Tödliche Holzfallen des römischen Militärs erstmals im Originalzustand zu sehen
»Im inneren Spitzgraben des Kleinkastells haben wir die angespitzten Holzpfähle in einem Verteidigungssystem gefunden. Bemerkenswert ist, dass die Funde in ihrem ursprünglichen funktionalen Konstruktionskontext erhalten geblieben sind. Die außergewöhnlich gute Erhaltung der Holzobjekte und die sehr gut erhaltenen und geborgenen Stoffreste aus dieser Zeit sind vor allem der dauerhaften Staunässe zu verdanken. Solche Annäherungshindernisse wurden bereits von antiken Autoren wie Caesar beschrieben, aber erstmals gelang hier im gesamten Römischen Reich der archäologische Nachweis solcher pila fossata«, so beschreibt der Archäologe Prof. Dr. Markus Scholz von der Goethe-Universität Frankfurt a.M. die Fundsituation.

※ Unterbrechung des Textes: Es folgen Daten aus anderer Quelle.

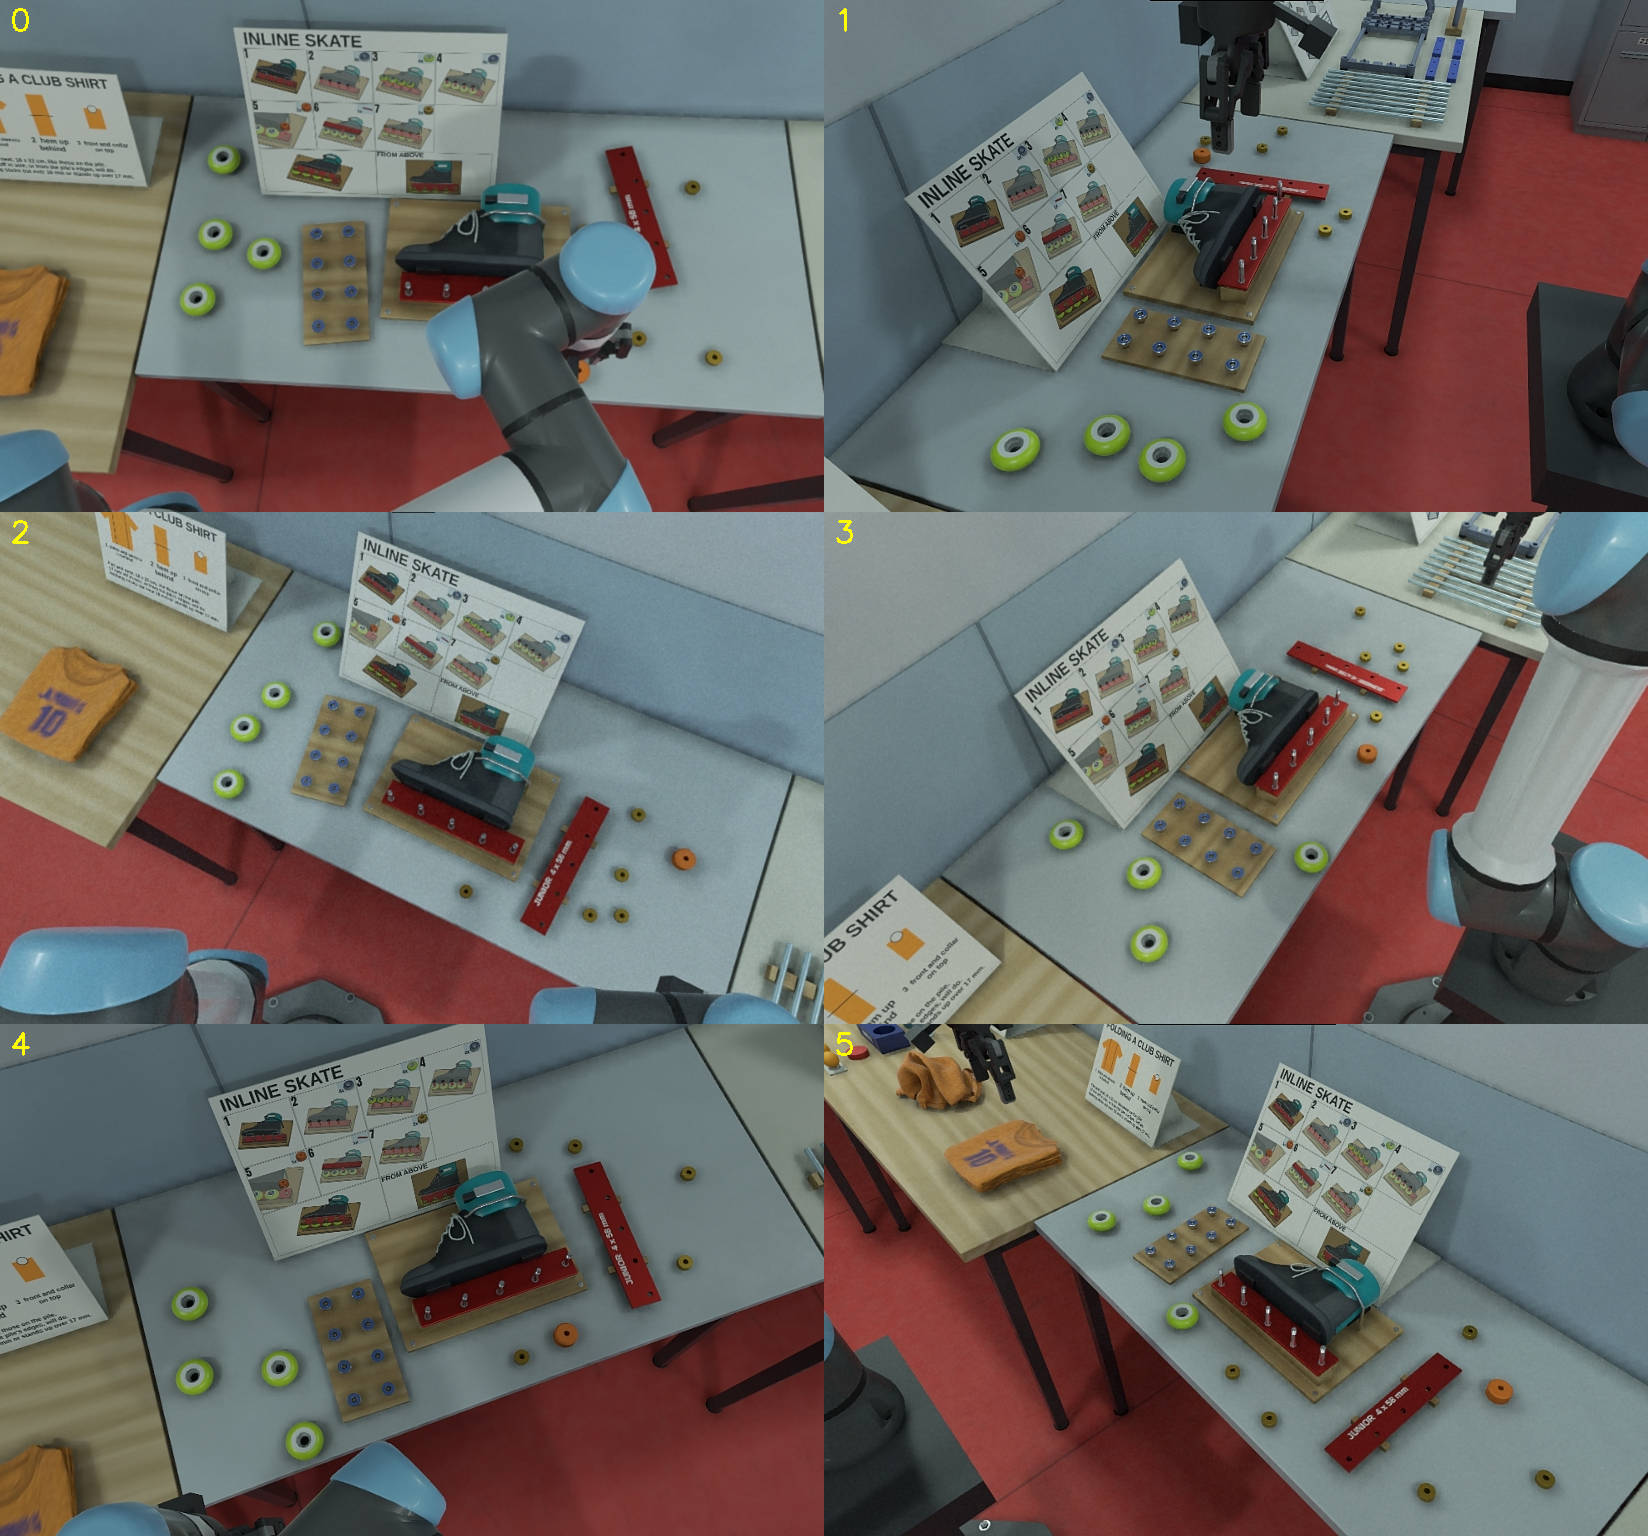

Eine kleine Sensation für die Archäologie
Die 23 Holzfunde sind 2019 für die nächsten 2,5 Jahre den spezialisierten Laboren des LEIZA zur Konservierung und Restaurierung überlassen worden. »Diese ungewöhnlich gut erhaltenen archäologischen Funde verdanken wir vor allem dem sauerstoffarmen Feuchtboden, der von dichten Sedimentschichten bedeckt war. In meiner 35-jährigen Berufstätigkeit hatte ich es noch nie mit so festaufsitzenden Sedimentauflagen zu tun, “ beschreibt Markus Wittköpper, Experte für Nassholzkonservierung im LEIZA, seinen ersten Eindruck. Die Generaldirektorin des LEIZA Univ.-Prof. Dr. Alexandra W. Busch ergänzt: »Diese auf den ersten Blick unscheinbaren Holzpfähle aus den Militärlagern bei Bad Ems sind für die Archäologie eine kleine Sensation, über die sich die Spezialistin für das römische Militär in mir besonders freut. So bin ich auch persönlich sehr stolz darüber, dass die Labore zur Restaurierung und Konservierung am LEIZA wieder einmal ihre einzigartige Expertise einbringen konnten, um die Holzfunde dauerhaft zu erhalten.«
Mehrere Hektar große römische Militärlager mit Platz für über 3.000 Mann
Die Spuren der zwei römischer Militärlager, die für wenige Jahre um die Mitte des 1. Jahrhunderts n. Chr. besetzt waren, sind im Rahmen des drei Jahre laufenden wissenschaftlichen Projekts zwischen 2017 und 2019 aufgedeckt worden. Die Auswertungen konnten 2023 abgeschlossen werden. Mit hoher Wahrscheinlichkeit stehen die Lager in Zusammenhang mit der Suche nach Silberadern unter dem römischen Statthalter Curtius Rufus, die durch den römischen Historiker Tacitus überliefert wurde. Das größere der beiden Lager, mit einer Fläche von etwa 8 Hektar, bot Platz für 3.000 Mann. Es war mit Spitzgräben, einem Erdwall und hölzernen Türmen befestigt. Diese Entdeckung wurde erst im Jahr 2016 durch den ehrenamtlichen Denkmalpfleger Jürgen Eigenbrod gemacht.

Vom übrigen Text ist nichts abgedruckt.